Canyon Ambulatory Surgery Center v. SCF Arizona (CA1 9/16/10)

This is mostly an argument over workers compensation bills but contains a few practice pointers.

Canyon treated workers’ compensation patients. In March 2003 SCF, the state workers’ compensation carrier, hired as a cost-cutting measure an outside company, Qmedtrix, to review bills submitted to it and determine whether they were reasonable, according to a formula Qmedtrix had worked out. This resulted in less money to Canyon, which sued. In various ways the trial court threw out all its allegations and this opinion affirms each result.

Canyon argued that the workers’ compensation statutes, by implication, require SCF to pay for the medical services they require it to provide injured workers. This claim was dismissed. Paying less than a provider asks for is not a violation. Well, maybe not. There is a statute that requires payment but Canyon didn’t cite it to the trial court. The Court of Appeals decides, in a footnote, that this was an issue not raised below and therefore refuses to consider it. This actually seems more analogous to citing additional cases on appeal than to raising a new issue; the moral, in any event, is to make sure you’ve found all the statutes to begin with.

Canyon argued that by not paying it SCF violated the insurance policies it issued, from whose beneficiaries (the injured workers) Canyon had assignments. SCF raised a number of arguments against this, which the appellate court finessed by pointing out that the trial court’s dismissal of this claim had been without prejudice and was therefore not appealable. (The lower court had also finessed it, using a play out of the classic trial-judge playbook: when in doubt about dismissal, dismiss without prejudice. He was concerned that some new evidence about to be produced might change things; in that situation, though, the answer is to deny dismissal and let the defendant try again later.)

Canyon argued that the Qmedtrix formula constituted a “rule” that SCF, as a State agency, couldn’t use without going through the Administrative Procedures Act. The trial court granted summary judgment on this. The Court of Appeals decides that the formula isn’t a “rule” – which “implements, interprets or prescribes law or policy,” according to the APA – but is instead more of an “internal guideline,” which the APA doesn’t cover. Qmedtrix merely ”recommended” paying less than the billed charges, which SCF proved by inveigling Canyon’s lawyer into signing a Joint Pretrial Statement which used that word. It is even more surely proved, though, by the fact that once, when Canyon complained, Qmedtrix actually changed its mind; the fact that it didn’t “the vast majority” of the time “does not change” the court’s opinion. So, a one-in-a-million occurrence proves, as a matter of law (this is a summary judgment analysis, remember), that it’s a guideline, not a rule.

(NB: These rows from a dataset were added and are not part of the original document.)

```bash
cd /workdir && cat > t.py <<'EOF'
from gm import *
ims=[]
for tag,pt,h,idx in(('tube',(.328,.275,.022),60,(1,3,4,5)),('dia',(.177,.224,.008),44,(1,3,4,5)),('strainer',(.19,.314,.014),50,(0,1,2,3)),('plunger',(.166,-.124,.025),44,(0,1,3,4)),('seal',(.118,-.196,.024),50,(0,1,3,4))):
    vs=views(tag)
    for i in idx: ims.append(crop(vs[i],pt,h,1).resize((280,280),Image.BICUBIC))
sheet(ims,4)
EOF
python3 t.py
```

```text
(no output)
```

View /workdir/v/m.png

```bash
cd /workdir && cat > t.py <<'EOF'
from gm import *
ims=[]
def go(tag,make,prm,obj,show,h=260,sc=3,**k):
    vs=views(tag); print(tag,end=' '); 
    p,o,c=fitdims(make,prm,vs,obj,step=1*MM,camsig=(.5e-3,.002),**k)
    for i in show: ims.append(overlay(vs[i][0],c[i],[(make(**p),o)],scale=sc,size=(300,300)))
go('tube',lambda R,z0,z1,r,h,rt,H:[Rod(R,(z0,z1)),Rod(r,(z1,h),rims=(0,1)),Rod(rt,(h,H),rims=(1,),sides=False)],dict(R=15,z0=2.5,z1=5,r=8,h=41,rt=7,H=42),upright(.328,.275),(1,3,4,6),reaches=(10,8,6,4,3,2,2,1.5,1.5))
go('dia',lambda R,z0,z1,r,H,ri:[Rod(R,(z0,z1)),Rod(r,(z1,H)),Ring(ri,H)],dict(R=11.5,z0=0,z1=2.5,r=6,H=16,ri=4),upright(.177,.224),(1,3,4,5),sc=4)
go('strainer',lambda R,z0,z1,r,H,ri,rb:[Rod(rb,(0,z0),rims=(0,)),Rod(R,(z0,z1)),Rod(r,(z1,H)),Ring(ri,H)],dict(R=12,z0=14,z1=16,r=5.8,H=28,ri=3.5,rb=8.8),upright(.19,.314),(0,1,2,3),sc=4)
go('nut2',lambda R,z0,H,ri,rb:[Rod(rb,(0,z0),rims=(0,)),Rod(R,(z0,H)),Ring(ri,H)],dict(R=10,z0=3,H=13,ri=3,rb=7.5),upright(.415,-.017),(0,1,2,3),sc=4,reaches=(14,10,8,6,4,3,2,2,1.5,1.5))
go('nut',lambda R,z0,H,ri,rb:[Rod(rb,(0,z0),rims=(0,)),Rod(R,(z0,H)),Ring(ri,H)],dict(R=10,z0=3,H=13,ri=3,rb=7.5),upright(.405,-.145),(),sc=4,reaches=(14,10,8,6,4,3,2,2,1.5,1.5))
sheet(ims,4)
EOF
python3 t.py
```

The court also pointed out that under the statutes, substantive rules for workers compensation are issued by the Industrial Commission; SCF merely has authority to adopt rules for the conduct of its business, a type of rule that isn’t covered by the APA. Therefore, since SCF adopted the “rule” that means that it isn’t a substantive, APA-type “rule.”  Get it? The guy who stole your car must have had authority to take it, otherwise he wouldn’t have taken it. SCF couldn’t have exceeded is authority and adopted a substantive rule because, well, it didn’t have the authority.

Canyon’s restitution claim went to trial; the advisory jury ruled for it but the trial court, after SCF filed a “post-trial renewed motion for JMOL,” rejected the advice and ruled against it. Nobody asked the trial court to make findings of fact (people, an advisory jury could be a bench trial; always ask for findings and conclusions in equity unless you have good reason not to). The Court of Appeals therefore assumed that it had found all facts necessary to support its judgment. The question was whether SCF paid reasonable value for Canyon’s services. The jury voted to award Canyon 70% of its billed charges. The trial court observed that this meant that the billed charges weren’t reasonable. Canyon accepts 30% or less of its bills from 80+% of its patient’s insurers. Whether 70% or some other, similar percentage is reasonable, that’s more than 30%.

SCF had made an offer of judgment. The trial court therefore awarded it Rule 68 sanctions. Canyon objected. The opinion does not state its position with crystal clarity but it seems to have argued that sanctions weren’t proper because other, unlitigated claims may exist between the parties. The court rejects this.

In a footnote, the court seems to say that SCF shouldn’t have called its renewed motion for JMOL a renewed motion for JMOL because the jury was advisory. But Rule 50 makes no distinction for equity. What it  means to say is that the motion’s timing was wrong because it was brought before the court entered judgment. The problem was that SCF needed to file something before then in order to convince the judge not to accept the jury’s verdict but apparently hadn’t talked to the judge about filing post-trial memoranda; it, too, wasn’t thinking in terms of a bench trial. It probably should have called it a “post-trial memorandum” anyway, which could have averted a minor argument – that the judge was not really acting as a trier of fact – that Canyon made at oral argument and that the court dismissed because Canyon hadn’t make an issue of this before then.